Leadership Tweets by T. V. Rao
I am putting together my tweets on Leadership.
•Leadership is
contextual
•Successful leadership
always emerged in response to situations. Either successful leaders thought
ahead, communicated ahead their views opinions, ideology etc, acted ahead of others.
•The most critical quality of leadership is thus initiative
in thinking, communicating and acting and or combination of all the three.
•The success depending however on how it clicks. Some or
lucky in terms of the context that it cliques and they become acknowledged
leaders. It does not mean other times they are not.

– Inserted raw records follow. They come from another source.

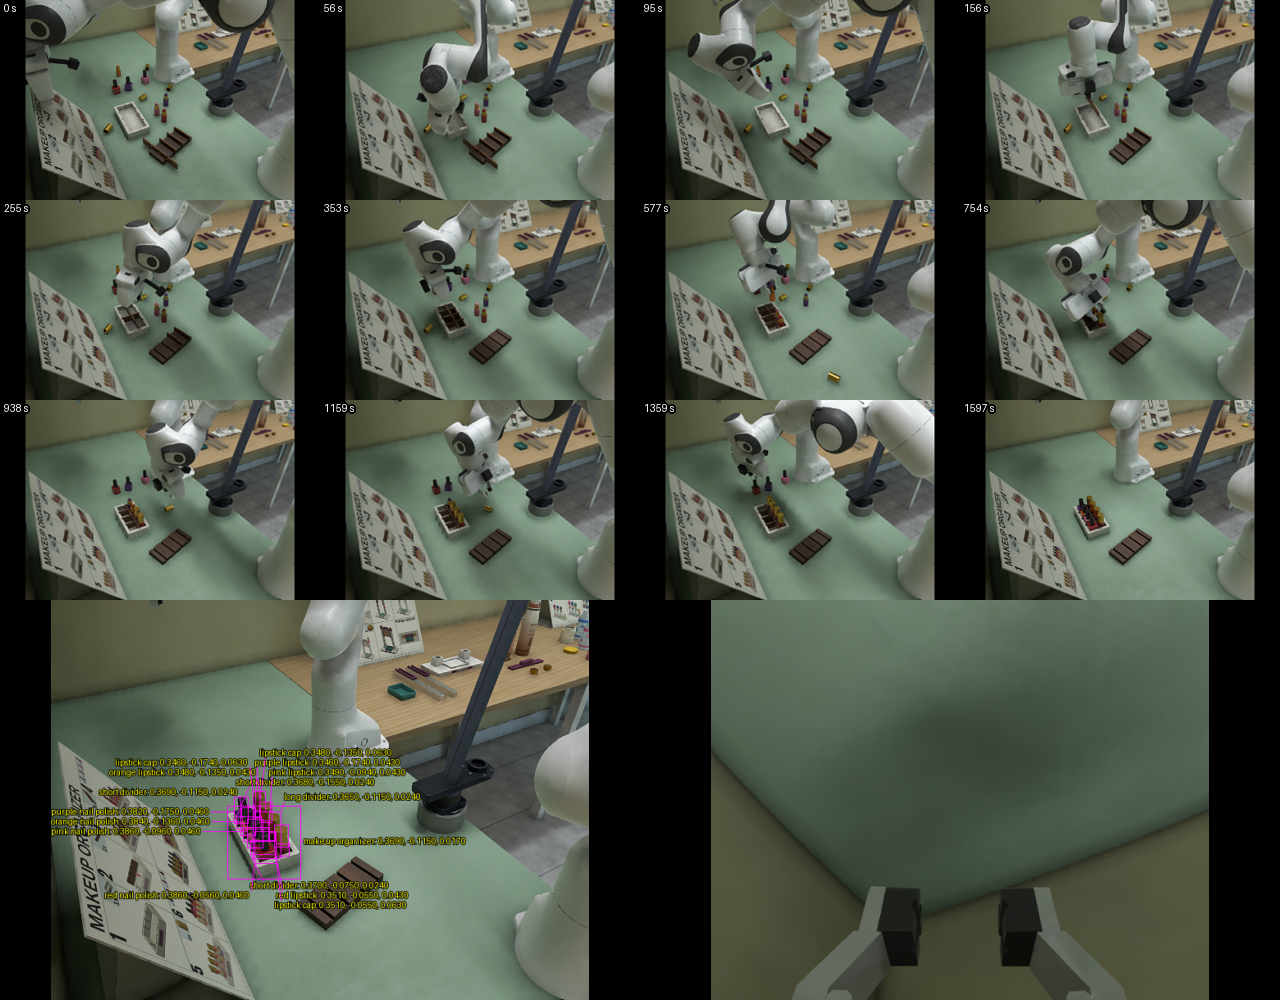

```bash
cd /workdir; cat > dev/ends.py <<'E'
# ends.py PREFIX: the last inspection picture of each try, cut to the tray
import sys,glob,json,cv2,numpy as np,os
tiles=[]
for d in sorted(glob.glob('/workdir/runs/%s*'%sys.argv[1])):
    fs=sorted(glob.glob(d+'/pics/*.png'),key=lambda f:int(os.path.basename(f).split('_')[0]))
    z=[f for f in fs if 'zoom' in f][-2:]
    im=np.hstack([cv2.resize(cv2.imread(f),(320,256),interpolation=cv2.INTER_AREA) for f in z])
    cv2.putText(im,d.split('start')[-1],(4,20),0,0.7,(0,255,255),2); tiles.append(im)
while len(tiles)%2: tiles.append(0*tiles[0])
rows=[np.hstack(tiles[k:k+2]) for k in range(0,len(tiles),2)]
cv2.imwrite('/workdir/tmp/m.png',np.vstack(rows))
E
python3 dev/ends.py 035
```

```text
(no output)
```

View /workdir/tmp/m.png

•The context of leadership is the country where you live, the
global context, context of the place where you work (the organization),
the local and outside conditions
prevailing at the time you lead, your department etc. (CEO, culture, your immediate boss, business
situation, local issues – by city, state etc. ), attitudes prevailing to people
of your age group, gender and other background factors and so on . There are
innumerable contexts that determine your acknowledged success
•Normal Probability
may cripple Leadership Talent
•Acknowledged success defines your leadership impact it may
not define your leadership quality or competence.
Most organizations need to
create conditions to promote leadership competence and not necessarily merely
acknowledge success.
Some organizations cripple leadership competence through
their performance appraisals systems. Particularly the normal curve. Normal
curve cripples leadership and specially certain types of leadership (by
thought, word or deed)
•Western Theories and Theorists are
not always
•Competency Models need
to be constantly reviewed and revised for contextual relevance of
Leadership lessons
•Leadership lessons from past are building blocks
•There is a lot one
can learn from leadership lessons from the past.
•Our own Vedic
literature and epics like Ramayana and Mahabharata have given us many
leadership lessons
•Great leaders and
Management Gurus including kings and their ministers and wise people have given
us a lot of wisdom (Lord Buddha, King Ashoka, Chanakya, Tenali Rama, Srikrishna Devaraya and many)
•Recent times
Management thinkers and philosophers, CEOs etc. like Peter Drucker, Noel Tichy,
Ram Charan, Jack Welch, Lee Iacocca, C K Prahalad, Govindarajan etc. have given
us a lot of wisdom
•All wisdom of the
past is relevant but has limitations.